Earlier this year, I traveled to the volcanic island of Iceland to explore its famously dramatic landscapes. Besides natural wonders like ice caves and geysers, I learned the country also has plenty to offer when it comes to culinary delights like fresh seafood, grass-fed meats, and rich dairy products.
The most well-known of these dairy products is skyr, that cultured dairy product with a creamy texture and tart flavor. I had tossed a few containers into my grocery cart while perusing the yogurt section over the years, but I didn't fully understand skyr's important role in Icelanders' daily life until I visited the country.
I had my first taste of true Icelandic skyr at Gamla fjósið, an unassuming restaurant housed in a former cow shed in the shadow of a volcanic glacier. Still a bit damp from visiting the Seljalandsfoss waterfall just down the road, I tried a savory bite of beef carpaccio with arugula and blueberry skyr sauce.
But the most memorable dish was the dessert — an artful plating of a single scoop of skyr beside a pool of thick cream dotted with crumbled ginger snaps, fresh blueberries, and cherry jam. The textures of the luscious skyr and velvety cream contrasted with each other, while the fruit components offered just the right touch of tart flavors and sweetness to cut through the richness. Until then, I had assumed skyr was just a type of glorified yogurt that sounded like a boring ingredient for a dessert. Boy, was I wrong.
What Is Skyr Exactly?
Skyr, available in grocery stores under brands like Siggi's, Smári Organics, Icelandic Provisions, and others, is indeed marketed to Americans as a type of yogurt. During my travels in Iceland, though, I realized that it's so much more than that.

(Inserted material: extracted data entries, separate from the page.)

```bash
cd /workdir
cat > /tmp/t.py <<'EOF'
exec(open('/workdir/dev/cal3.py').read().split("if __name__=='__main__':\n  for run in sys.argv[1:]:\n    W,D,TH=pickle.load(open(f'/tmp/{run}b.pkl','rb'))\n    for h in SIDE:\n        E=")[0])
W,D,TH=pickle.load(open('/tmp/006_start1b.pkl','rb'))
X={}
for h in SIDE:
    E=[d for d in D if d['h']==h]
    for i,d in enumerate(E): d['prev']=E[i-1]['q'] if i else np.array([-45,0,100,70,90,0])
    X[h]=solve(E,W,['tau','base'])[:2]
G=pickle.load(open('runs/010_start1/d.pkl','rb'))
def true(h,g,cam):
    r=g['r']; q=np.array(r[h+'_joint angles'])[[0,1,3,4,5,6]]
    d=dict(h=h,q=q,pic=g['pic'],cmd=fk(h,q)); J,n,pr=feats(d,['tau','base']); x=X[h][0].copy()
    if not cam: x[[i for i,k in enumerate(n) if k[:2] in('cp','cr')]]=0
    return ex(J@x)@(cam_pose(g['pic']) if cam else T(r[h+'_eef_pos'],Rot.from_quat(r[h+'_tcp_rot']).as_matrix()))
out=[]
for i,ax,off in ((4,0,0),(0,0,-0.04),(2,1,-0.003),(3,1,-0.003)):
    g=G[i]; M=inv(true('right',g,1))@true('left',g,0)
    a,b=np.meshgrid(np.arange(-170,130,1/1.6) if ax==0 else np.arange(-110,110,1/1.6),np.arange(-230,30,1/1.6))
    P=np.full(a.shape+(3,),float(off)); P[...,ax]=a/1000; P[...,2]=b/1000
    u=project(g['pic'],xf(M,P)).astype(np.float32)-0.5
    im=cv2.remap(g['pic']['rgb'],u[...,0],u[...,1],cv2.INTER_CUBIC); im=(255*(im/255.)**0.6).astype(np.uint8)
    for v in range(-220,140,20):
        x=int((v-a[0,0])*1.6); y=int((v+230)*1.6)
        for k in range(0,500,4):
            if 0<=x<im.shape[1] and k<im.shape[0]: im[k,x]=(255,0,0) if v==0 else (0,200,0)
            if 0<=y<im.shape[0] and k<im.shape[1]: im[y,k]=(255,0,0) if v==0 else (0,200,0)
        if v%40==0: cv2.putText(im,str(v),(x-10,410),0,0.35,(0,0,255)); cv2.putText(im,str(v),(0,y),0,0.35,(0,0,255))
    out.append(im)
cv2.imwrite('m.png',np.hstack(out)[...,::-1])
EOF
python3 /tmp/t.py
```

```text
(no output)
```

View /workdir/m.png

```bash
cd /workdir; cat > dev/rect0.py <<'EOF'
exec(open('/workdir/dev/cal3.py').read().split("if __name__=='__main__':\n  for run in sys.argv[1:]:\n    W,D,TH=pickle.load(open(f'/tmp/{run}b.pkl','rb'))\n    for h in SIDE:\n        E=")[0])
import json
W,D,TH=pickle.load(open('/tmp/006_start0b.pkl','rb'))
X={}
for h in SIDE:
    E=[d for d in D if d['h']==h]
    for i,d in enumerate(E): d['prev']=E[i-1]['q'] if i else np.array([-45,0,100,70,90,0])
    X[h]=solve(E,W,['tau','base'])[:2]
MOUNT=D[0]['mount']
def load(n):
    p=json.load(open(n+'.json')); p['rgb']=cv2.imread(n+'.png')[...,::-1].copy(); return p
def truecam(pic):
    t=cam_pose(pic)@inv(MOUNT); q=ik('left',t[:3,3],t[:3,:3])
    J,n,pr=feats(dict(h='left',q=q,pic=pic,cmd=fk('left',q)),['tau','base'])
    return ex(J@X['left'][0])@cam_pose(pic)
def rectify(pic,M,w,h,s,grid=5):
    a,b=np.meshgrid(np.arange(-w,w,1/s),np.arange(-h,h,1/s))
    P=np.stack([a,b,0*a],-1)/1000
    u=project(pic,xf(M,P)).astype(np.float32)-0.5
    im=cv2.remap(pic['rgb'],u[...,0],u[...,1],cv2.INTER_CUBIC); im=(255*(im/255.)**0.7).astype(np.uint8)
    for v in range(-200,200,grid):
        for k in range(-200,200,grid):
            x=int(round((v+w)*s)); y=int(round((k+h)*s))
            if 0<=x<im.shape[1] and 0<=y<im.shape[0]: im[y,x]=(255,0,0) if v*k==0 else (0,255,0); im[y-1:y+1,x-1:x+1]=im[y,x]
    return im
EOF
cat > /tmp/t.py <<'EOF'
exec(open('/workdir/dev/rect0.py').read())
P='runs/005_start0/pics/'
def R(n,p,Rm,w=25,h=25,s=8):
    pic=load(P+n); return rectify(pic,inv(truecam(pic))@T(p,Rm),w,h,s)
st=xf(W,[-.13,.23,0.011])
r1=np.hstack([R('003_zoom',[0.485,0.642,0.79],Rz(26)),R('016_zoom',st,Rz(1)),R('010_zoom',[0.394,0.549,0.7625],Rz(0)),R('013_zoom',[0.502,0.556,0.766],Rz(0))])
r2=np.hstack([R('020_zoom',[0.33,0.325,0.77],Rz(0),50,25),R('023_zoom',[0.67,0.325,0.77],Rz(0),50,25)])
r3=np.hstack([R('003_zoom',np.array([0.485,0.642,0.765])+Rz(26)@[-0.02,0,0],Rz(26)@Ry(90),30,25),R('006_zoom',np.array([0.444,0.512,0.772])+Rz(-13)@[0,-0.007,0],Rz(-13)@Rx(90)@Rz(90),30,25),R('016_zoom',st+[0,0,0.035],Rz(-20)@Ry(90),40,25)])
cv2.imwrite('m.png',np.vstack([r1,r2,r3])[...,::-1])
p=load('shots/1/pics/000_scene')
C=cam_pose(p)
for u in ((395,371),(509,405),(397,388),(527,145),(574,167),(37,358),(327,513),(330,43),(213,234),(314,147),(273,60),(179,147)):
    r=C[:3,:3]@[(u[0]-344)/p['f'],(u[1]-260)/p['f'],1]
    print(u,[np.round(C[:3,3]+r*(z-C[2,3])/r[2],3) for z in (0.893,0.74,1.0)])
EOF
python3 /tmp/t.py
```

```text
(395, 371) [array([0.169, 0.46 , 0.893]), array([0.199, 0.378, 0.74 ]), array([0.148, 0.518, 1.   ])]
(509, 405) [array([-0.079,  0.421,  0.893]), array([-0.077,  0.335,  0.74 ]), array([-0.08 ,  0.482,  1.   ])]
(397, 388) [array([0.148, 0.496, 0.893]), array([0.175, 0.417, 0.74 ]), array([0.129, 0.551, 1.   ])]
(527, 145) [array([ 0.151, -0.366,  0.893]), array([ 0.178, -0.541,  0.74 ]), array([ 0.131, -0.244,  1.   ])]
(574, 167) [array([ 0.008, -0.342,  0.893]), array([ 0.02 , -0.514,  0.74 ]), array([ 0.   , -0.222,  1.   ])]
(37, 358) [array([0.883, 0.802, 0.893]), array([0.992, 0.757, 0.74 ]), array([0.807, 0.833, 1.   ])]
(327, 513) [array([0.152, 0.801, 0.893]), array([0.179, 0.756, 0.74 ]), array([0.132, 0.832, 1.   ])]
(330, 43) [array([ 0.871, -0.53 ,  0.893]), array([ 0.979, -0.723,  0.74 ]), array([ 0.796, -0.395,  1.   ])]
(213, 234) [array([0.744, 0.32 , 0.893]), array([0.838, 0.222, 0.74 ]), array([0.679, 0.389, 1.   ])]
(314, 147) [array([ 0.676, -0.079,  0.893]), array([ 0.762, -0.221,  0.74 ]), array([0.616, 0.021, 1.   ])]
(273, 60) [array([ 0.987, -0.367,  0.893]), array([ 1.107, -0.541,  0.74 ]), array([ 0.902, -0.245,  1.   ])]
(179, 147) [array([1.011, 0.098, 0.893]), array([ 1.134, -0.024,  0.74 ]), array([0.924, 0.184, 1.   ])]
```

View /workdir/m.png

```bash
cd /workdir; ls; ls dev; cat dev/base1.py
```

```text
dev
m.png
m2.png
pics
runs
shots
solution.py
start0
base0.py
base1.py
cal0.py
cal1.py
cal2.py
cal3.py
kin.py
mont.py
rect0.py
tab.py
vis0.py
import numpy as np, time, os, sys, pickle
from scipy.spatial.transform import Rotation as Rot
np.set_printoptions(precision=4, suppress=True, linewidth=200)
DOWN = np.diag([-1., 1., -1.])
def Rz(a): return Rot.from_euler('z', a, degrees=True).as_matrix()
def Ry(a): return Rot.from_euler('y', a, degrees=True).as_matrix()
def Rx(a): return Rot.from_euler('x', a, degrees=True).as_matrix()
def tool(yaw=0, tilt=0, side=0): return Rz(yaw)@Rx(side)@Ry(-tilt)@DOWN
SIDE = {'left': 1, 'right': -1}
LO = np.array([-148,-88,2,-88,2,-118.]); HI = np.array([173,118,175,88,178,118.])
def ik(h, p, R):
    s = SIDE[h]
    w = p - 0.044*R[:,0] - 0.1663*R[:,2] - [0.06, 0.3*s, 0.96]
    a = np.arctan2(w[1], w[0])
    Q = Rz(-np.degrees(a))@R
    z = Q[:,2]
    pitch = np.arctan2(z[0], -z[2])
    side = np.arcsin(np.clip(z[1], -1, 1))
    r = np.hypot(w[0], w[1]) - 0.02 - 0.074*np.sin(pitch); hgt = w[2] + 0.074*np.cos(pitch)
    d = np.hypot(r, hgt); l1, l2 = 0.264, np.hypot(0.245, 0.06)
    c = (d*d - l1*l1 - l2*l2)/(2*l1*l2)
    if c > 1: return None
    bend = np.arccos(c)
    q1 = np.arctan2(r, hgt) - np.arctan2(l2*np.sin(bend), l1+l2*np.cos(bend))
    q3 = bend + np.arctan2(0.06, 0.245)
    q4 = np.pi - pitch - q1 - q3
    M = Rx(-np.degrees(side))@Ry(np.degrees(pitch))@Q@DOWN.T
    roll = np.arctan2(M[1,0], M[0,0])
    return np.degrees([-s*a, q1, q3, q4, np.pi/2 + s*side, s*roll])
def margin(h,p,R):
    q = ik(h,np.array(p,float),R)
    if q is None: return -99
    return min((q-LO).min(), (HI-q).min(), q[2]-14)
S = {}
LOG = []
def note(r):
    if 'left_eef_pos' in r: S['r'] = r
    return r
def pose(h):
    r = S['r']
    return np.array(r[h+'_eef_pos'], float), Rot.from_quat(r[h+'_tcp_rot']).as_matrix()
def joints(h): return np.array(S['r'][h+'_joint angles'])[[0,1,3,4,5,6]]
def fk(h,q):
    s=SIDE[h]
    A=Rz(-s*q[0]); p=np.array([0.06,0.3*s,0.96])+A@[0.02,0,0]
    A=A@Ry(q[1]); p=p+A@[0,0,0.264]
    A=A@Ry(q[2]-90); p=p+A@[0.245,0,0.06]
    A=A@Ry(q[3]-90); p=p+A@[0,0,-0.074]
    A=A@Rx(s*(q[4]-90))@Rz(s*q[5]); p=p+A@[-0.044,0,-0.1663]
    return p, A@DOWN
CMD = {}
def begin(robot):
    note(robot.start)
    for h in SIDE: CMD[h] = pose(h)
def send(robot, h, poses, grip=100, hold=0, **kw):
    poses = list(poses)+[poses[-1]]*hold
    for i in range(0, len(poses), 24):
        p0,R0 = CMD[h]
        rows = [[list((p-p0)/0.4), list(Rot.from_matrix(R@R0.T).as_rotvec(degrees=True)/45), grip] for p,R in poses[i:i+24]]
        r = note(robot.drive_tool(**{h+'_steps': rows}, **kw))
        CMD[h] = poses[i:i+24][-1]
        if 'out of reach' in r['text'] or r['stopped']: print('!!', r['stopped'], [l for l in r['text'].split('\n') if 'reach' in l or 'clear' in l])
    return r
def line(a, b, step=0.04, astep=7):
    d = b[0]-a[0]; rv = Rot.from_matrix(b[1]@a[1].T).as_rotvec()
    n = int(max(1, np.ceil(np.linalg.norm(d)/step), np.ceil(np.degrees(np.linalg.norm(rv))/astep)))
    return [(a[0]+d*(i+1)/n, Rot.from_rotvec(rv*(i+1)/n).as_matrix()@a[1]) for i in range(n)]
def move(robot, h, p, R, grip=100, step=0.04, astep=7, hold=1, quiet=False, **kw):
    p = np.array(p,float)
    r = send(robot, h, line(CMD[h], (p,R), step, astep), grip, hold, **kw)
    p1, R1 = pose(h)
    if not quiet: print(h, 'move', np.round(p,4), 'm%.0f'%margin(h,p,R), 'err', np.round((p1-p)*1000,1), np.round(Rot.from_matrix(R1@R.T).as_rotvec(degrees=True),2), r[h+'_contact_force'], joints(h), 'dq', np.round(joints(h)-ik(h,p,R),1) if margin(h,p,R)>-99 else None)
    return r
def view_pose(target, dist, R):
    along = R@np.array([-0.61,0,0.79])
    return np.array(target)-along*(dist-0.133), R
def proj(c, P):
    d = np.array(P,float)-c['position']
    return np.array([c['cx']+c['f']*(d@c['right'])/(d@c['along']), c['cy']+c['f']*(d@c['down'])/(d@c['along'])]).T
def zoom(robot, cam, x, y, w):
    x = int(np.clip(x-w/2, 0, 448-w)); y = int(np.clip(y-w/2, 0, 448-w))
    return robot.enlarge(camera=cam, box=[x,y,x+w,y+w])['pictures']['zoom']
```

The cultured dairy product could be considered the national food of Iceland, where it's been a part of the culture for more than 1100 years. Vikings originally brought skyr to the island from Norway. Although the tradition eventually died out there, it thrived in Iceland. The writers of the medieval Icelandic Sagas mention skyr, and three Viking-era jars containing skyr residue are on display at the National Museum. More recently, a crowd of protestors voiced their anger with the prime minister last year by pelting Parliament with skyr instead of tomatoes.
Iceland's early Viking settlers relied on skyr to survive living just below the Arctic circle. "When skyr was brought over here, it was a way of preserving protein that could keep for six months or longer," explains Einar Siggurdson, a former CEO of MS Iceland Dairies, the largest skyr producer in Iceland. The whey, a byproduct of the skyr-making process, was used for meat preservation purposes.
This Is How Skyr Is Made
If you visit Iceland, you're bound to hear that skyr isn't actually a type of yogurt. It technically falls under the quark category of fresh curd cheeses. How does it specially differ from yogurt? "It's the cultures," says Siggurdson."The cultures and the process." In the United States, yogurt can be made only with two specific yogurt bacteria strains, while skyr cultures usually contain other bacteria that fall outside these parameters. Icelandic Provisions, in particular, uses a specific skyr culture that dates back hundreds of years.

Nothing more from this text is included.